PART 4 of the series talks about preparing our photos after import and before processing. We go over some basic workflow topics such as deleting photos, applying location metadata, basic keywording, and batch renaming of the files. Though not all of these steps are critical for every photographer, they are presented as a method of good practice.
PART 5 in the series introduces the notion of bulk processing photos. Not intended to be an in-depth guide on the Adobe Camera Raw software, we walk through some of the basic adjustments that you’ll need to make your photos look better than when they came out of the camera. We also look at a method for applying image adjustments without even opening the files in ACR.
PART 6 covers more detailed methods of organizing your photo collection. We look at some of the tools available in Adobe Bridge such as the star system, labels, and search functions. And as an extension of search capabilities, we talk about how to create collections and a few possible ways to use them for organizing and maintaining your archive.
PART 7, the final installment of this series, lays out various tools and tricks not covered in the previous 6 discussions.
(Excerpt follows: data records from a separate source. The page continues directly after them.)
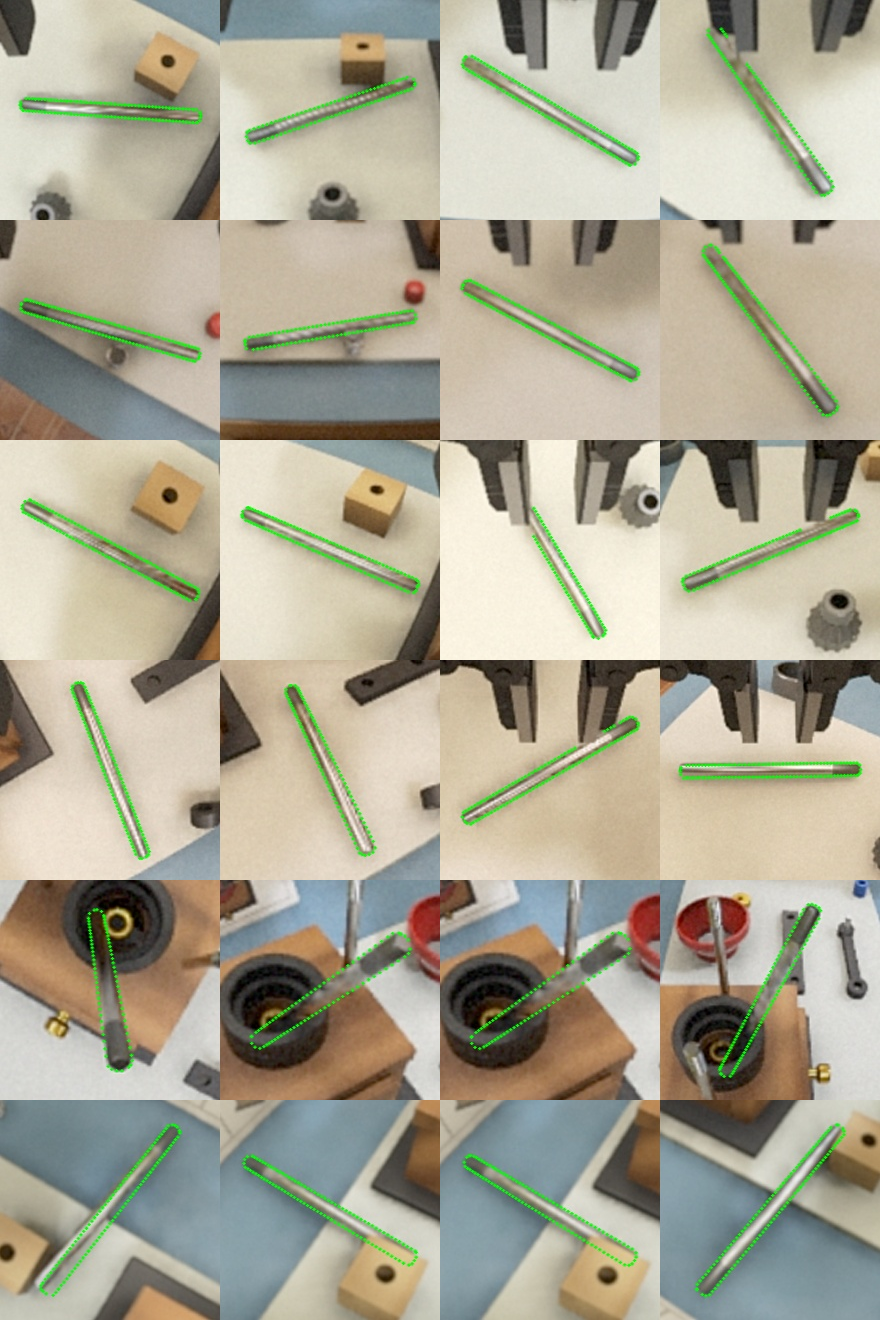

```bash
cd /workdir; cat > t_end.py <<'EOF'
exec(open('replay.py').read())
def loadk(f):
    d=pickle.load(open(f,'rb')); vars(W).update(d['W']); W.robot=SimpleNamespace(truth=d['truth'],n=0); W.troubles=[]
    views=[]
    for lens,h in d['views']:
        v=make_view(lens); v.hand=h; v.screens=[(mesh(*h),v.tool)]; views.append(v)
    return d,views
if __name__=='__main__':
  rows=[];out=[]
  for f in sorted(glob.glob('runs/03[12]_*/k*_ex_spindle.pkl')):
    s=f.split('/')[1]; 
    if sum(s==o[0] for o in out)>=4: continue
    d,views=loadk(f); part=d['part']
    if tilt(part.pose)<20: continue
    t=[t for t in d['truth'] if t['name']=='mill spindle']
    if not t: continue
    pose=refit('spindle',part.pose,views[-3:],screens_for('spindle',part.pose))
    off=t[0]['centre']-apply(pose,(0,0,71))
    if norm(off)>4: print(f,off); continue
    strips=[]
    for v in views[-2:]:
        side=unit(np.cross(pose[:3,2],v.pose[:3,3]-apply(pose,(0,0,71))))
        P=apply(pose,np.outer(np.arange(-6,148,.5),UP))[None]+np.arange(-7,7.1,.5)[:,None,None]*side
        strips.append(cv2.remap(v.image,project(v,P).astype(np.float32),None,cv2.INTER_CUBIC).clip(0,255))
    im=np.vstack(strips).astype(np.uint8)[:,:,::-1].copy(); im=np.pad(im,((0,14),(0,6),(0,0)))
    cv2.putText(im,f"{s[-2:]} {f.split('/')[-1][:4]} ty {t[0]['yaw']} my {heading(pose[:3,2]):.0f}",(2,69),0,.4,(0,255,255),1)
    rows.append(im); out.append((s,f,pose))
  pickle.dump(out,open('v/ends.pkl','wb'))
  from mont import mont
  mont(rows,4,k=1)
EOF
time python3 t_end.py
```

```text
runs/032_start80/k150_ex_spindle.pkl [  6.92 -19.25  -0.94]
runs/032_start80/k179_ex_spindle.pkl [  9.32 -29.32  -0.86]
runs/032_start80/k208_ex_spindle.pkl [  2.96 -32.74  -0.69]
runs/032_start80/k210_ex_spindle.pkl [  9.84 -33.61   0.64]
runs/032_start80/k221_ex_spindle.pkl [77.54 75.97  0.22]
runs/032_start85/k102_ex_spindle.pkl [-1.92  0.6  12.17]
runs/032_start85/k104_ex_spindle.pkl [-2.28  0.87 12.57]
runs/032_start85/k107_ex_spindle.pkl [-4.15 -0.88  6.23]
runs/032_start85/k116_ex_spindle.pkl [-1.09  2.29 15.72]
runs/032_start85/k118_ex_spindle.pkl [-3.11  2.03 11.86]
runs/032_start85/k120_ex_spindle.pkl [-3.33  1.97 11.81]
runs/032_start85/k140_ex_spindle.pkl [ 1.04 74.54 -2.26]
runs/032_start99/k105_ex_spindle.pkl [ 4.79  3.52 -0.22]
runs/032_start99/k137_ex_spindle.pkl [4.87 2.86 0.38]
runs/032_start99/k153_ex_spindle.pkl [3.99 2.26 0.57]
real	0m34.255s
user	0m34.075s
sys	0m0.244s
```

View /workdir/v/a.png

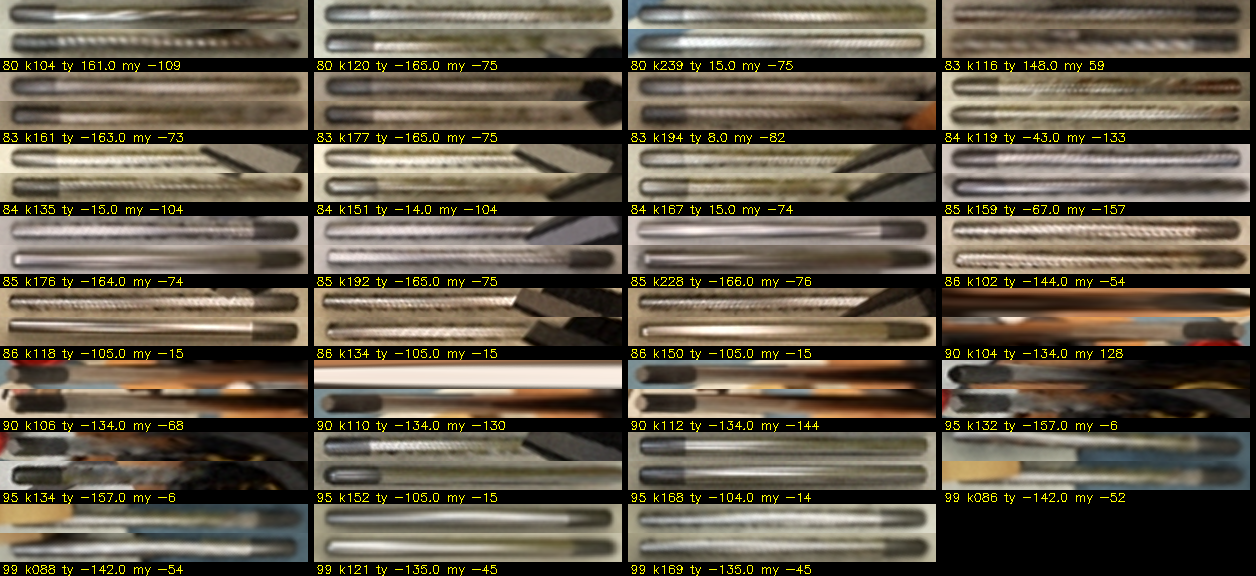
We look at a few different ways of applying keywords, a more detailed discussion of the keyword panel, a good use for copy & paste functionality with ACR settings, batch processing with Photoshop via Bridge, and using stacks for those larger photo shoots.
So if you haven’t been following along with the series, start digging in! And if you have been following, are there any major points that I missed or need to clarify? Any other questions about the software or my workflow?
In the last part of this series, we went over Organizing your photos with Adobe Bridge. That marked kind of an endpoint for my basic workflow, but I still had a few Bridge features that I wanted to talk about and expand upon.
This article will cover the Bridge keywording features, more productive ways to process RAW files, taking care of dust bunnies, hooking into Photoshop’s batch processing feature, and clearing up some visual archive clutter with stacks. This article also marks the near end for the whole series, and the final article will recap everything we’ve talked about.
Back in the File Preparation article, I briefly mentioned keywording, but I didn’t talk a whole lot about how to do it. Keywording can be done in one of two ways with Adobe Bridge: typing semicolon-separated keywords into the Metadata Panel or clicking the check-boxes in the Keyword Panel. I use both methods depending on the situation.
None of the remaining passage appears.